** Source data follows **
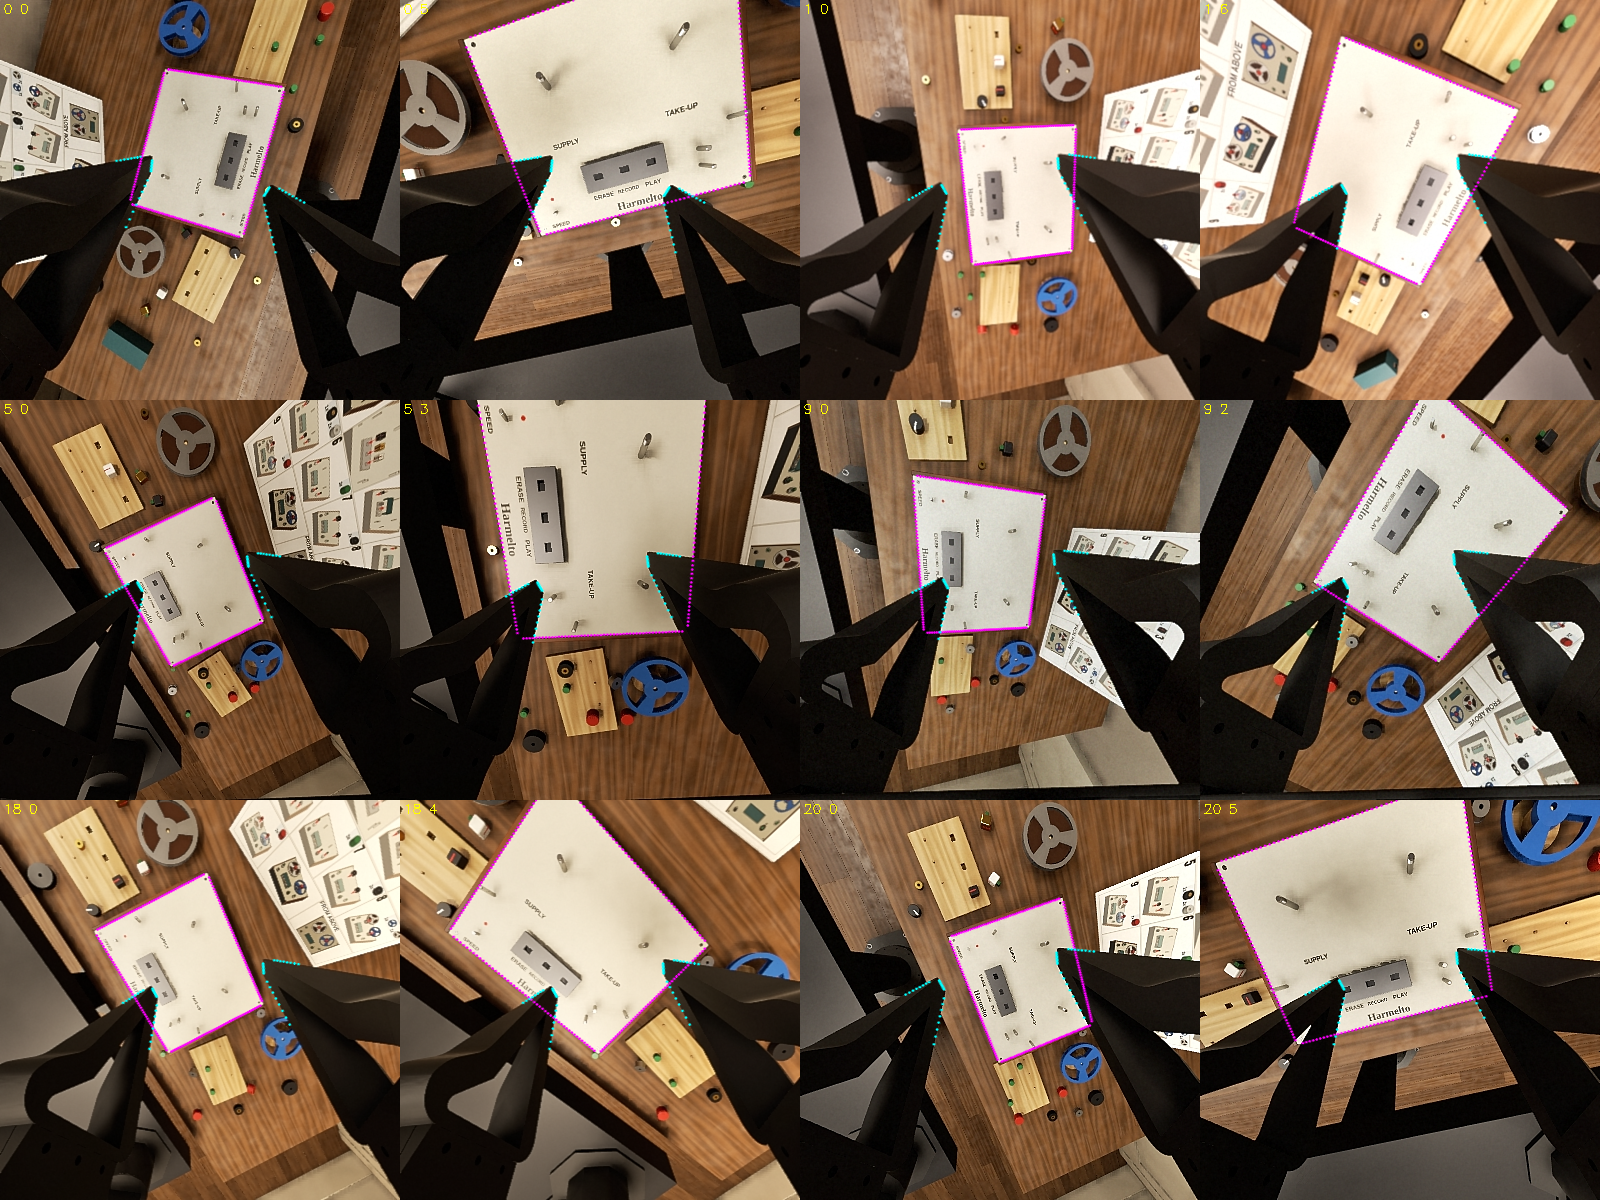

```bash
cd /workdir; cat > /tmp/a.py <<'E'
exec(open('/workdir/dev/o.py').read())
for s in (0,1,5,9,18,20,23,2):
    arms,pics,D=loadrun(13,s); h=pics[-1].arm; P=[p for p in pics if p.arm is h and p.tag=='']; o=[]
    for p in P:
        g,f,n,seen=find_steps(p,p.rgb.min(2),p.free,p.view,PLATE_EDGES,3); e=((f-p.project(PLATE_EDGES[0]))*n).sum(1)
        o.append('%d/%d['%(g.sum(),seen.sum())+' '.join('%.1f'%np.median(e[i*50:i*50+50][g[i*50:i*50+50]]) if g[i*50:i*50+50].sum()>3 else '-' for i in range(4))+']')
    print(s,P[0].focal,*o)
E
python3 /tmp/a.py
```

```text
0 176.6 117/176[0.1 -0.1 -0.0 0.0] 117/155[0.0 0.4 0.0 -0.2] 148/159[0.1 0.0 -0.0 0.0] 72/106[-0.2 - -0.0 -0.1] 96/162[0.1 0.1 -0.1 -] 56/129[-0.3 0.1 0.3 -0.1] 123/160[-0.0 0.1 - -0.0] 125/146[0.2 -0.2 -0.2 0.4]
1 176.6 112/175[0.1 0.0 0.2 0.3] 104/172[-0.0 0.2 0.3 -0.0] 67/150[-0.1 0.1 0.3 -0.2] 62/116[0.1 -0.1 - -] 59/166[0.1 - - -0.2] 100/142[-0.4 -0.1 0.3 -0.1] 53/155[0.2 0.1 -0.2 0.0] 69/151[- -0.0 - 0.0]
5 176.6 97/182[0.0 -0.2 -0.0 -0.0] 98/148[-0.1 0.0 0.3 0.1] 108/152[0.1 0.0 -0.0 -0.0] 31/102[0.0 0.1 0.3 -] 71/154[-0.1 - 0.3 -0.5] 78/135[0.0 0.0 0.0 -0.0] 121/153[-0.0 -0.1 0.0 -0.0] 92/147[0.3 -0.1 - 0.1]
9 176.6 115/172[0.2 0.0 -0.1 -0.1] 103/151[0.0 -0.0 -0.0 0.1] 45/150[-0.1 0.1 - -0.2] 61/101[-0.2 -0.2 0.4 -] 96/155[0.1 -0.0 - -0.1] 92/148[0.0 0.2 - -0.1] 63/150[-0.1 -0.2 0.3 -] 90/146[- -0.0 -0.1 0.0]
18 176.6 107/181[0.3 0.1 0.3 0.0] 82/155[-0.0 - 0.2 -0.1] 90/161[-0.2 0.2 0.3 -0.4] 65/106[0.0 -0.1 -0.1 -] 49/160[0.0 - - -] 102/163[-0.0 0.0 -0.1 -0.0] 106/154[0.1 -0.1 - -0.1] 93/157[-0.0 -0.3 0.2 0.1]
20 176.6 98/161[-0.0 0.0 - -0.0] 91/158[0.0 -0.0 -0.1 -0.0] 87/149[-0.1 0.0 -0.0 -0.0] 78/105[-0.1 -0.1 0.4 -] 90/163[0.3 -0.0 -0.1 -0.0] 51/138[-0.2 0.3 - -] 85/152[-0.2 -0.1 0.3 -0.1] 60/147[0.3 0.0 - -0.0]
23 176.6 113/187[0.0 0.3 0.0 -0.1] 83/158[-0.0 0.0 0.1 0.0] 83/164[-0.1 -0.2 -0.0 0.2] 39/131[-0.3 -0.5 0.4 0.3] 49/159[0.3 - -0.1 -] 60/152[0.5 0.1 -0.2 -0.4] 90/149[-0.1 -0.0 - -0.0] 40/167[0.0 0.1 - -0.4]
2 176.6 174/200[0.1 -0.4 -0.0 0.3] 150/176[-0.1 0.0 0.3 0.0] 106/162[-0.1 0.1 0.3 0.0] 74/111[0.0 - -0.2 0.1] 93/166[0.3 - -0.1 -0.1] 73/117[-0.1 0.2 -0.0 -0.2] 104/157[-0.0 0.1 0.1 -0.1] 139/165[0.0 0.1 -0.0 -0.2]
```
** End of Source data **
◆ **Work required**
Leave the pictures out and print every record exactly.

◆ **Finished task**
```bash
cd /workdir; cat > /tmp/a.py <<'E'
exec(open('/workdir/dev/o.py').read())
for s in (0,1,5,9,18,20,23,2):
    arms,pics,D=loadrun(13,s); h=pics[-1].arm; P=[p for p in pics if p.arm is h and p.tag=='']; o=[]
    for p in P:
        g,f,n,seen=find_steps(p,p.rgb.min(2),p.free,p.view,PLATE_EDGES,3); e=((f-p.project(PLATE_EDGES[0]))*n).sum(1)
        o.append('%d/%d['%(g.sum(),seen.sum())+' '.join('%.1f'%np.median(e[i*50:i*50+50][g[i*50:i*50+50]]) if g[i*50:i*50+50].sum()>3 else '-' for i in range(4))+']')
    print(s,P[0].focal,*o)
E
python3 /tmp/a.py
```

```text
0 176.6 117/176[0.1 -0.1 -0.0 0.0] 117/155[0.0 0.4 0.0 -0.2] 148/159[0.1 0.0 -0.0 0.0] 72/106[-0.2 - -0.0 -0.1] 96/162[0.1 0.1 -0.1 -] 56/129[-0.3 0.1 0.3 -0.1] 123/160[-0.0 0.1 - -0.0] 125/146[0.2 -0.2 -0.2 0.4]
1 176.6 112/175[0.1 0.0 0.2 0.3] 104/172[-0.0 0.2 0.3 -0.0] 67/150[-0.1 0.1 0.3 -0.2] 62/116[0.1 -0.1 - -] 59/166[0.1 - - -0.2] 100/142[-0.4 -0.1 0.3 -0.1] 53/155[0.2 0.1 -0.2 0.0] 69/151[- -0.0 - 0.0]
5 176.6 97/182[0.0 -0.2 -0.0 -0.0] 98/148[-0.1 0.0 0.3 0.1] 108/152[0.1 0.0 -0.0 -0.0] 31/102[0.0 0.1 0.3 -] 71/154[-0.1 - 0.3 -0.5] 78/135[0.0 0.0 0.0 -0.0] 121/153[-0.0 -0.1 0.0 -0.0] 92/147[0.3 -0.1 - 0.1]
9 176.6 115/172[0.2 0.0 -0.1 -0.1] 103/151[0.0 -0.0 -0.0 0.1] 45/150[-0.1 0.1 - -0.2] 61/101[-0.2 -0.2 0.4 -] 96/155[0.1 -0.0 - -0.1] 92/148[0.0 0.2 - -0.1] 63/150[-0.1 -0.2 0.3 -] 90/146[- -0.0 -0.1 0.0]
18 176.6 107/181[0.3 0.1 0.3 0.0] 82/155[-0.0 - 0.2 -0.1] 90/161[-0.2 0.2 0.3 -0.4] 65/106[0.0 -0.1 -0.1 -] 49/160[0.0 - - -] 102/163[-0.0 0.0 -0.1 -0.0] 106/154[0.1 -0.1 - -0.1] 93/157[-0.0 -0.3 0.2 0.1]
20 176.6 98/161[-0.0 0.0 - -0.0] 91/158[0.0 -0.0 -0.1 -0.0] 87/149[-0.1 0.0 -0.0 -0.0] 78/105[-0.1 -0.1 0.4 -] 90/163[0.3 -0.0 -0.1 -0.0] 51/138[-0.2 0.3 - -] 85/152[-0.2 -0.1 0.3 -0.1] 60/147[0.3 0.0 - -0.0]
23 176.6 113/187[0.0 0.3 0.0 -0.1] 83/158[-0.0 0.0 0.1 0.0] 83/164[-0.1 -0.2 -0.0 0.2] 39/131[-0.3 -0.5 0.4 0.3] 49/159[0.3 - -0.1 -] 60/152[0.5 0.1 -0.2 -0.4] 90/149[-0.1 -0.0 - -0.0] 40/167[0.0 0.1 - -0.4]
2 176.6 174/200[0.1 -0.4 -0.0 0.3] 150/176[-0.1 0.0 0.3 0.0] 106/162[-0.1 0.1 0.3 0.0] 74/111[0.0 - -0.2 0.1] 93/166[0.3 - -0.1 -0.1] 73/117[-0.1 0.2 -0.0 -0.2] 104/157[-0.0 0.1 0.1 -0.1] 139/165[0.0 0.1 -0.0 -0.2]
```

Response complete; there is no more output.